Le compilateur est de votre côté. Swift 6 en mode strict concurrency produit des erreurs qui semblent hostiles tant qu’on n’a pas compris ce qu’elles disent. Elles ont presque toujours raison. Une erreur d’isolation d’acteur, ce n’est pas de la bureaucratie : c’est le compilateur qui empêche une course de données qui se manifesterait par un plantage intermittent en production. Les erreurs du compilateur sont de l’information, pas des obstacles.

La documentation Apple est bonne quand elle existe. Quand elle n’existe pas, on lit les headers et les transcriptions de sessions WWDC d’il y a trois ans. La durée de vie de la documentation Apple, c’est environ une version majeure d’OS.

La performance exige de comprendre la plateforme. Le développement web cache le système sous-jacent derrière HTTP, JSON et les conventions du framework. Le développement natif macOS, non. getattrlistbulk face à FileManager.enumerator. Les files de dispatch et leurs assertions. La différence entre RSS et mémoire virtuelle. Ce ne sont pas des sujets exotiques. C’est la plateforme. Le scanner POSIX était presque deux fois plus rapide que FileManager. Cet écart est invisible sans mesure.

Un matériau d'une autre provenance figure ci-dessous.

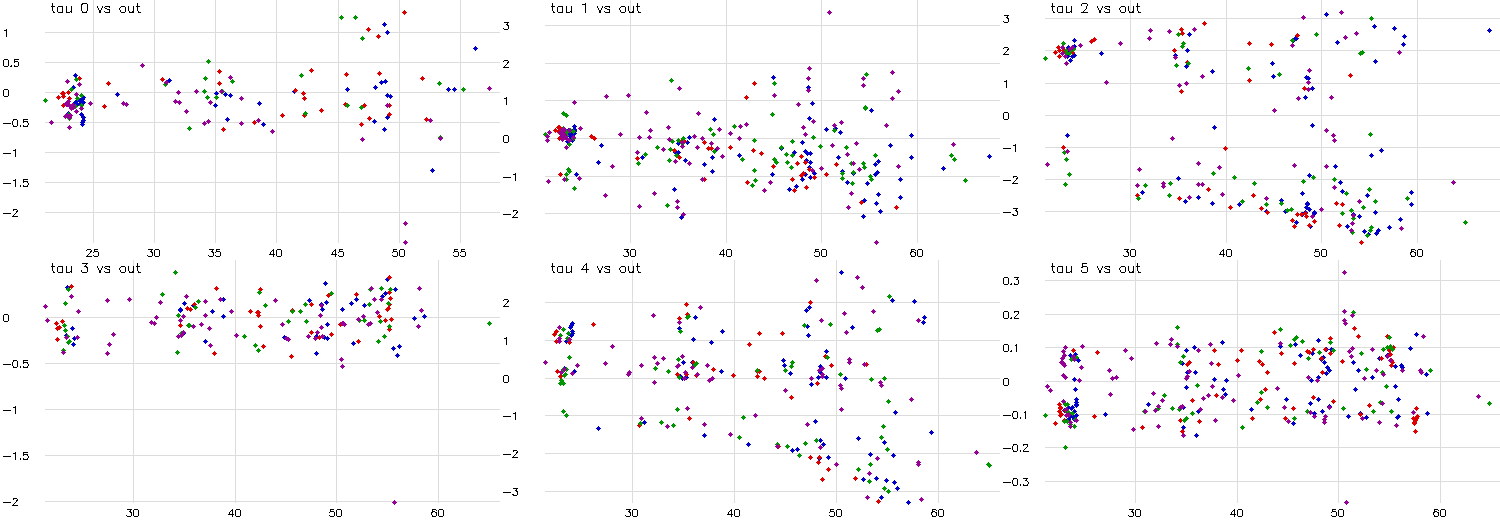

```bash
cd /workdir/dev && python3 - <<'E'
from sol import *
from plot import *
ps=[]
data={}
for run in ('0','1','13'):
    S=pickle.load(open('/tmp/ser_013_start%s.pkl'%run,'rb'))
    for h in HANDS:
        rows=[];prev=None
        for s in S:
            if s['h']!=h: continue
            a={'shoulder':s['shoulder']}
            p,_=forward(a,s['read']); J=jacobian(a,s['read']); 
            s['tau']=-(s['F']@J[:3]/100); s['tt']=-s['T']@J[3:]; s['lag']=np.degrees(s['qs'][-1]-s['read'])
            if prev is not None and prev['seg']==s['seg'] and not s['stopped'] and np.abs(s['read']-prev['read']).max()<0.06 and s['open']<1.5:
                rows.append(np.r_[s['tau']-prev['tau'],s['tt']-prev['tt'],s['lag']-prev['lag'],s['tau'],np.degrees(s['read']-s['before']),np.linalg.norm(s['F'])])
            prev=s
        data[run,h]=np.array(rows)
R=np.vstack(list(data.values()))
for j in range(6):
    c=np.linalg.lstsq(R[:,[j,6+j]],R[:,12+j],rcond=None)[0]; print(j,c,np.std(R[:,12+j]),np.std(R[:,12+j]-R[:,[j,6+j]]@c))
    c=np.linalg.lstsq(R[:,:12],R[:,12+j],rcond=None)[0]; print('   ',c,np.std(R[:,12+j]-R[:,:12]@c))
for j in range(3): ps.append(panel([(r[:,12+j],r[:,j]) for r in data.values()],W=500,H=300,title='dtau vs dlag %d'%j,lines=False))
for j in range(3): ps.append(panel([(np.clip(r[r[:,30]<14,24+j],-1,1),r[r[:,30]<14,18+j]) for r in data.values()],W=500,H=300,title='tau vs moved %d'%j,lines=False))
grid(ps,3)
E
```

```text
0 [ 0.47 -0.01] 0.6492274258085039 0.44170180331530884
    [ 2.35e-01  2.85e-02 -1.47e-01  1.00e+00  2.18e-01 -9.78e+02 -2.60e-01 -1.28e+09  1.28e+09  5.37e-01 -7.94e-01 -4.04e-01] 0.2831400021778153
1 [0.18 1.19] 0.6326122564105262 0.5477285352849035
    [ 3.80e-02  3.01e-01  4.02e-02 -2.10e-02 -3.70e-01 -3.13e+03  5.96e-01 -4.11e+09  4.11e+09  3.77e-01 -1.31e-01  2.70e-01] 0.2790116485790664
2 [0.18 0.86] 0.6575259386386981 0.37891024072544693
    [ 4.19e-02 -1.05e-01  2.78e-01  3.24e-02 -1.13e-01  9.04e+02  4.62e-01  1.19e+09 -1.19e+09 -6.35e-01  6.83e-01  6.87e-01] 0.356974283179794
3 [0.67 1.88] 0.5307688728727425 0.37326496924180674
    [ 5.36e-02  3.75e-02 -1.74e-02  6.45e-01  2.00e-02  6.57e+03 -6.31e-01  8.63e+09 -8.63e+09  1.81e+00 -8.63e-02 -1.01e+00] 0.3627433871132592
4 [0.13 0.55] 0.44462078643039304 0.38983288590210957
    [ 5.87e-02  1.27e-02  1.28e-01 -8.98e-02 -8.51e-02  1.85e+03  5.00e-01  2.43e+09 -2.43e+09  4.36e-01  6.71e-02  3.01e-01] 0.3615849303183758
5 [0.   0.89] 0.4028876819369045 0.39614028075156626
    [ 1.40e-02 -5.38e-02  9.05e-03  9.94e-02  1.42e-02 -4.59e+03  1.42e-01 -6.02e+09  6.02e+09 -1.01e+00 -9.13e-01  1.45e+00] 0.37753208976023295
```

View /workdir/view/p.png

Ce que je ferais autrement

Commencer par le scanner POSIX. J’ai construit le scanner FileManager d’abord parce que c’était le choix évident. Basculer ensuite a coûté du temps. L’écart de performance justifiait la réécriture.

Ajouter PerfLogWriter plus tôt. L’infrastructure de journalisation des performances qui a permis de repérer les blocages du thread principal a été ajoutée trop tard. Mesurer va plus vite que deviner. Instrumenter d’abord.

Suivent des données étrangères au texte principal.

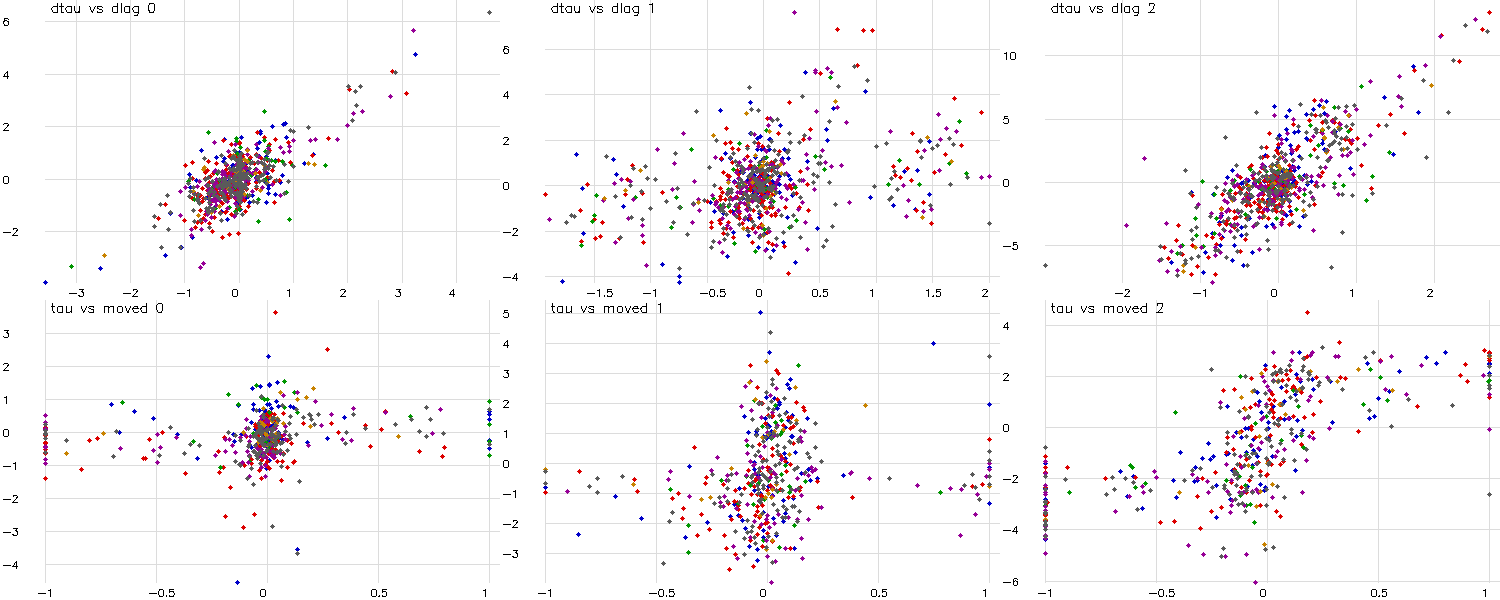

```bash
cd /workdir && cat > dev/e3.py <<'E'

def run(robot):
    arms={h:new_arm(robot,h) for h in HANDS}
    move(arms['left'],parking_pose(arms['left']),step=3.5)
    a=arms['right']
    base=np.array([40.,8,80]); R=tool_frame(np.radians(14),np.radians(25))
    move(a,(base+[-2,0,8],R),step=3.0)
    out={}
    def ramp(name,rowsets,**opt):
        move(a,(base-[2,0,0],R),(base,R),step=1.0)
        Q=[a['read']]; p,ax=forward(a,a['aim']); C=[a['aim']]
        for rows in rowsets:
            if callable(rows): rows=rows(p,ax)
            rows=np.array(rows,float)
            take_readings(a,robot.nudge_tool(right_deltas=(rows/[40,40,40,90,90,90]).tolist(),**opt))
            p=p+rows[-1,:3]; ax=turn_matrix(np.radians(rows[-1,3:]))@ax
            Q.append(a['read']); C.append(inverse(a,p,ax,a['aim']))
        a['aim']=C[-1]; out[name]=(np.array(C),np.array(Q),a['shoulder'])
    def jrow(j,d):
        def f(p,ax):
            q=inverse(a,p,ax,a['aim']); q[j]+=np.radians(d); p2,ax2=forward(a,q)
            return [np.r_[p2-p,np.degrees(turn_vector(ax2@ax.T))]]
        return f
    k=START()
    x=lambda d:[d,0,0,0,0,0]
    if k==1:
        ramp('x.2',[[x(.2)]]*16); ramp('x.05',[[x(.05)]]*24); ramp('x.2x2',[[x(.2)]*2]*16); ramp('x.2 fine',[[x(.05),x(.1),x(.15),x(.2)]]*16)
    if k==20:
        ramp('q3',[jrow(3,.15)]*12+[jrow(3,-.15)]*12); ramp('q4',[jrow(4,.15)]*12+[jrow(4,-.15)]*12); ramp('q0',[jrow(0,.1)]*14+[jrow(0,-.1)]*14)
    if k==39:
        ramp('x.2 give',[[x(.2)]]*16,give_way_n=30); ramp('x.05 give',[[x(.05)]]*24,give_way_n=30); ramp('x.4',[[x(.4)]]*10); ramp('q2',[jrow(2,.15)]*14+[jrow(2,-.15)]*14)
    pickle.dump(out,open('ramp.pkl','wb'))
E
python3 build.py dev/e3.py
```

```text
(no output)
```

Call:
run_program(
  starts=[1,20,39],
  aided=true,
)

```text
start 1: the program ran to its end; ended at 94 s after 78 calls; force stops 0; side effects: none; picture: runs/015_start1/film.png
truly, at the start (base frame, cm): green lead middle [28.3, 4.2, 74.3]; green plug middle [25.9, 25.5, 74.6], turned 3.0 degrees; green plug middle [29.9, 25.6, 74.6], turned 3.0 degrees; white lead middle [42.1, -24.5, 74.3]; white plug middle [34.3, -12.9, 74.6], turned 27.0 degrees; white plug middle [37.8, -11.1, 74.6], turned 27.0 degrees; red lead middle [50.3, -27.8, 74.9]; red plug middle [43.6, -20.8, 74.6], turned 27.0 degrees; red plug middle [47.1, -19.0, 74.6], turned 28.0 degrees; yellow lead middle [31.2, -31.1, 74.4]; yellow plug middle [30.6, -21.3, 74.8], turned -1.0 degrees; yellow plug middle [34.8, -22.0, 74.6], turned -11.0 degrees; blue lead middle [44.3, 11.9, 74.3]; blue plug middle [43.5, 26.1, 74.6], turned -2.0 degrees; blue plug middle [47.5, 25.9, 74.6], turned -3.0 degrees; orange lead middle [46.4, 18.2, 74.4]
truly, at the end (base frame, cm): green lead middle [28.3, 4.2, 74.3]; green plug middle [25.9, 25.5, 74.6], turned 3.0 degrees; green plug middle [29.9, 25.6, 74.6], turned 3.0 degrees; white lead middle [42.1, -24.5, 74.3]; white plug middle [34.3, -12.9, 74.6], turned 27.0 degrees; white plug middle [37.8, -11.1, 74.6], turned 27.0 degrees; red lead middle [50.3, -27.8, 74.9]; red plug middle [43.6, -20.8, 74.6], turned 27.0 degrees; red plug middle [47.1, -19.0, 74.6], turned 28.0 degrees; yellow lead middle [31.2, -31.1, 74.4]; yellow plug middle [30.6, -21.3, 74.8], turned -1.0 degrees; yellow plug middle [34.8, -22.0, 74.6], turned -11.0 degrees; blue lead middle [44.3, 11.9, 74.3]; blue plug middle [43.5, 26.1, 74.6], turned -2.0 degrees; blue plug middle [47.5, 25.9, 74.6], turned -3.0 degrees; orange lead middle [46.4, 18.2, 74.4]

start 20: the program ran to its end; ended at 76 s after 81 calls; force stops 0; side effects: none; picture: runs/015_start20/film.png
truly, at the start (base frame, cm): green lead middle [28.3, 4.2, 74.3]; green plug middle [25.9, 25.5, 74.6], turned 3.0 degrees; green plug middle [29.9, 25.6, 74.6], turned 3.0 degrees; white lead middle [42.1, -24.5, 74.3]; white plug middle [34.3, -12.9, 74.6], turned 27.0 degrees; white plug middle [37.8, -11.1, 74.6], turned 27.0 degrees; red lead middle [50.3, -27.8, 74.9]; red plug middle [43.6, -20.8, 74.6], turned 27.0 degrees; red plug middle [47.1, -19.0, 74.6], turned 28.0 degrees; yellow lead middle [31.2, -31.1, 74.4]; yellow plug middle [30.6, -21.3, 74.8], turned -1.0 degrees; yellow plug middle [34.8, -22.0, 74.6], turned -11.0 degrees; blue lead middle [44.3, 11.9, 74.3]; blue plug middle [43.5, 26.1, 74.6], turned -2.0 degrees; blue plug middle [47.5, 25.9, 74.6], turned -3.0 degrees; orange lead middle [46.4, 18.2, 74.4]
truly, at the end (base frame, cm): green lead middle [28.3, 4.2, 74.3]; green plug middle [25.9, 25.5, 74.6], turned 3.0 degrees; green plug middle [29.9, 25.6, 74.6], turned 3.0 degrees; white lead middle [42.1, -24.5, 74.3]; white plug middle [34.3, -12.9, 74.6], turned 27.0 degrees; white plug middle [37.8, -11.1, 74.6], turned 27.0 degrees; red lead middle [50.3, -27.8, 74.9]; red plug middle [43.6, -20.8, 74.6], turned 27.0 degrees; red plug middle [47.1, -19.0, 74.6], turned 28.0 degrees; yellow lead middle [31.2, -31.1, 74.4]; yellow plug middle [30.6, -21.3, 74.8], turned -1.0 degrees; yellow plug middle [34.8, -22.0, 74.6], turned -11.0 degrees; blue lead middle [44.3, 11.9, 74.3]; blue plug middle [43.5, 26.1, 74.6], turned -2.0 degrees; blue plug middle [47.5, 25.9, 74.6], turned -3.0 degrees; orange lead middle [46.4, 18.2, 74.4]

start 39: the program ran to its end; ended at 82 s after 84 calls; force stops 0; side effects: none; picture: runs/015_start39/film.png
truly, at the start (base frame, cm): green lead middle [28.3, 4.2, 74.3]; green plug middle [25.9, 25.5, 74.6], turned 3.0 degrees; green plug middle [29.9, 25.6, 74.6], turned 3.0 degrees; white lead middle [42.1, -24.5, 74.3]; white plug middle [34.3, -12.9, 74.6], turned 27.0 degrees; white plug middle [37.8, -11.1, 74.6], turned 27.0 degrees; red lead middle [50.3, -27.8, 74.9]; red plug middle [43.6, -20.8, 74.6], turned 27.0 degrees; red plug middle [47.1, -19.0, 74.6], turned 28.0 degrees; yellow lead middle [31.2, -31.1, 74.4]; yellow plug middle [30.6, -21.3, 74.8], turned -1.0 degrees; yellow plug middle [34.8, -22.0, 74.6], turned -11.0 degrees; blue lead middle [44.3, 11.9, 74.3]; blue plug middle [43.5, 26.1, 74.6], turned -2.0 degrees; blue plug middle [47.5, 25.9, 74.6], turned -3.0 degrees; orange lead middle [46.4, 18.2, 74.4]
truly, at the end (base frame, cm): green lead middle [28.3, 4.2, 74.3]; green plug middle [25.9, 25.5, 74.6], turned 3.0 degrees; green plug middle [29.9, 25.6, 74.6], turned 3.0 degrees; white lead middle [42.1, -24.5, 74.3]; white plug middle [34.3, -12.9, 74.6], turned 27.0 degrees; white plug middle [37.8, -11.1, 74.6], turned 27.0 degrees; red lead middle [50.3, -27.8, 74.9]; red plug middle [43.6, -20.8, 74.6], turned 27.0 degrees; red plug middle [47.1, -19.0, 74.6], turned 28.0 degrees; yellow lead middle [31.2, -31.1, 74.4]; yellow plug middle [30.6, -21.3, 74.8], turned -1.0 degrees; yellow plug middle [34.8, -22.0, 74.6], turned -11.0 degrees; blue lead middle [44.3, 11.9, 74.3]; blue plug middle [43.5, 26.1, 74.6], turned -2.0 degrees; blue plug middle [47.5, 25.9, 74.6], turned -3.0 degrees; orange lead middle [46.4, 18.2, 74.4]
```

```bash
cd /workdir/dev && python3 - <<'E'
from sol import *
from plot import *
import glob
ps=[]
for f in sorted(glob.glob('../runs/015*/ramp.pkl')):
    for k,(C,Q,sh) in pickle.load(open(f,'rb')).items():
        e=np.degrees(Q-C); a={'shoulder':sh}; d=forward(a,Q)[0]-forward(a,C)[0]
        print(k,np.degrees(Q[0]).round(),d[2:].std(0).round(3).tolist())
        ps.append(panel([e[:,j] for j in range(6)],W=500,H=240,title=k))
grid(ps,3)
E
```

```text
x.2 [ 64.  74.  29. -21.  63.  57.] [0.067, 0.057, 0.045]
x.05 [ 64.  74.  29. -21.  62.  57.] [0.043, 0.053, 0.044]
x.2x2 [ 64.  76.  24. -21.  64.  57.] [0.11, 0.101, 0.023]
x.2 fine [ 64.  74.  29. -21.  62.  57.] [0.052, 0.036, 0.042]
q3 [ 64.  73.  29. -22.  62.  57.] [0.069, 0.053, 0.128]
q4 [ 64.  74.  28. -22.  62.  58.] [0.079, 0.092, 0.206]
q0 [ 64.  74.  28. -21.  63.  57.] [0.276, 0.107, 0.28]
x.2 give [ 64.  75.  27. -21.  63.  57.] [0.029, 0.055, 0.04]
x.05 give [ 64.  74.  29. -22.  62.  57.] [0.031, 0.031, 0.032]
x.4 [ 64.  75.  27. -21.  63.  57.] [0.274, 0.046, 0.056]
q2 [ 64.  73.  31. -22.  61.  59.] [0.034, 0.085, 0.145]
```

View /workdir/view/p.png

Deux choses que je ne changerais pas : la localisation dès le départ, et la rédaction des ADR.

Localiser après coup, c’est pénible. Localiser au fil de l’eau, c’est juste une discipline. L’application est sortie en 11 langues. Ça ne serait pas arrivé en s’y prenant après coup.

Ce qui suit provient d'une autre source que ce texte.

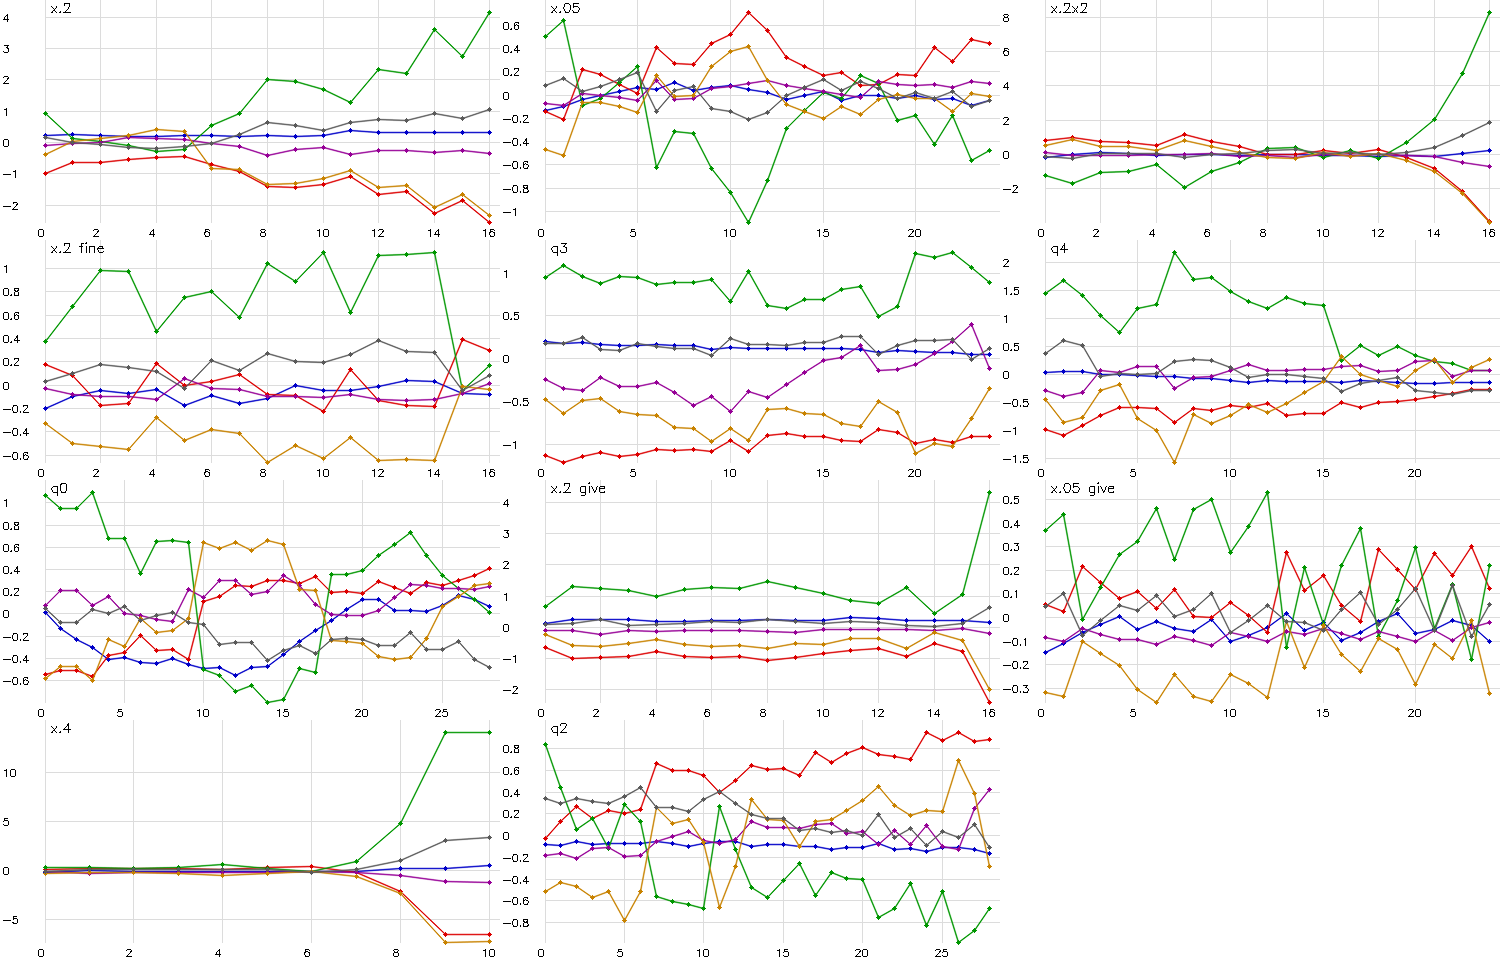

Les Architecture Decision Records, ce sont 41 documents couvrant des choix qui n’étaient pas évidents sur le moment. Pendant le débogage du rejet App Store, j’ai pu retrouver exactement pourquoi NSWorkspace.openApplication était appelé de cette façon, et quelles alternatives avaient été envisagées. C’est plus rapide que de fouiller le git blame pour deviner l’intention.

À propos de GitHub Copilot

Je l’ai utilisé tout au long du projet.

Pour les décisions d’architecture, beaucoup moins. Il ne connaît pas les contraintes du projet. Il propose des motifs qui fonctionnent en général. Savoir si ces motifs conviennent ici demande un jugement qui ne vient que de la compréhension du problème concret.

Les plantages, l’optimisation mémoire, la découverte du scanner POSIX : tout ça a nécessité de lire la documentation, de lancer Instruments, de comprendre la plateforme. Copilot peut aider à écrire le code une fois qu’on sait quoi écrire. Savoir quoi écrire, c’est la partie difficile. Ça l’a toujours été.

Les décisions restaient les miennes. L’outil accélérait la saisie.

Le chiffre qui me surprend encore

5,2 millions de nœuds sur un scan complet du disque. C’est ce que contient réellement une installation macOS moderne. Fichiers, répertoires, liens symboliques, tous énumérés, tous dimensionnés, tous disposés dans un treemap en environ une minute (compilation Debug, M3 Pro). L’ordre de grandeur est réel.

Quand j’ai démarré ce projet, je ne savais pas si c’était faisable. La réponse a exigé de choisir le bon appel système, de comprendre pourquoi FileManager était lent, et de tout mesurer.

Le projet en chiffres :

MétriqueValeur
Commits~353
ADR41
Langues11
Cycles de soumission3
Gain de scan (POSIX vs FileManager)~1,7x
Mémoire (avant)1,2 Go
Mémoire (après)469 Mo
Détection de doublons113 à 397 groupes/s

L’application est dans la file d’attente. Le disque n’est plus plein. Parfois, le problème le plus simple produit l’ingénierie la plus intéressante.